BeitragVerfasst am: 03 Aug 2012 - 19:11:34    Titel:

Zitat:
In der Aufgabe sind die Drehzahlen der Riemenscheiben und die Leistung der Antriebseinheit gegeben.


Über diese Werte kannst Du das Antriebsmoment berechnen und dann einen Antriebsscheibendurchmesser wählen, bei dem die übertragbare Riemenkraft größer ist, als die für das Antriebsmoment erforderliche Riemenkraft am Scheibenradius.

Scheibendurchmesser, Riemenlängen und Querschnitte sind üblicherweise durch Normen oder vom Hersteller abhängig gestaffelt.
Normalerweise würde man nach obigen Vorüberlegungen eine Scheiben-Riemenkombination wählen und danach prüfen, ob sie für den Anwendungsfall geeignet ist und gegebenenfalls mit anderen Parametern neu probieren.
Oft gibt es mehrere mögliche Varianten.

Konstruktion ist meist ein iterativer, kein linearer Vorgang, d.h. man nähert sich einem optimalen Ziel durch Variation der Parameter immer weiter an.

Zitat:
In der Aufgabe ist von "leichtem Gut" die Rede, eine Google Suche nach "leichtes Gut" brachte mich nicht weiter.

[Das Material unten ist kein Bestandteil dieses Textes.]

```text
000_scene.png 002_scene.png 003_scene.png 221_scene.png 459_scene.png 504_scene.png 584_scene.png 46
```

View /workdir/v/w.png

Ist das eine Umschreibung für ein bestimmtes Gewicht? Nicht, oder?


Ich würde das so interpretieren, dass es z.B. im Anfahrmoment keine sehr viel höhere Belastung für den Antrieb gibt, das Antriebsmoment also ziemlich konstant bleibt. Andernfalls könnte es im Anfahrmoment durch hohe Massenträgheit zum Durchrutschen des Riemens kommen.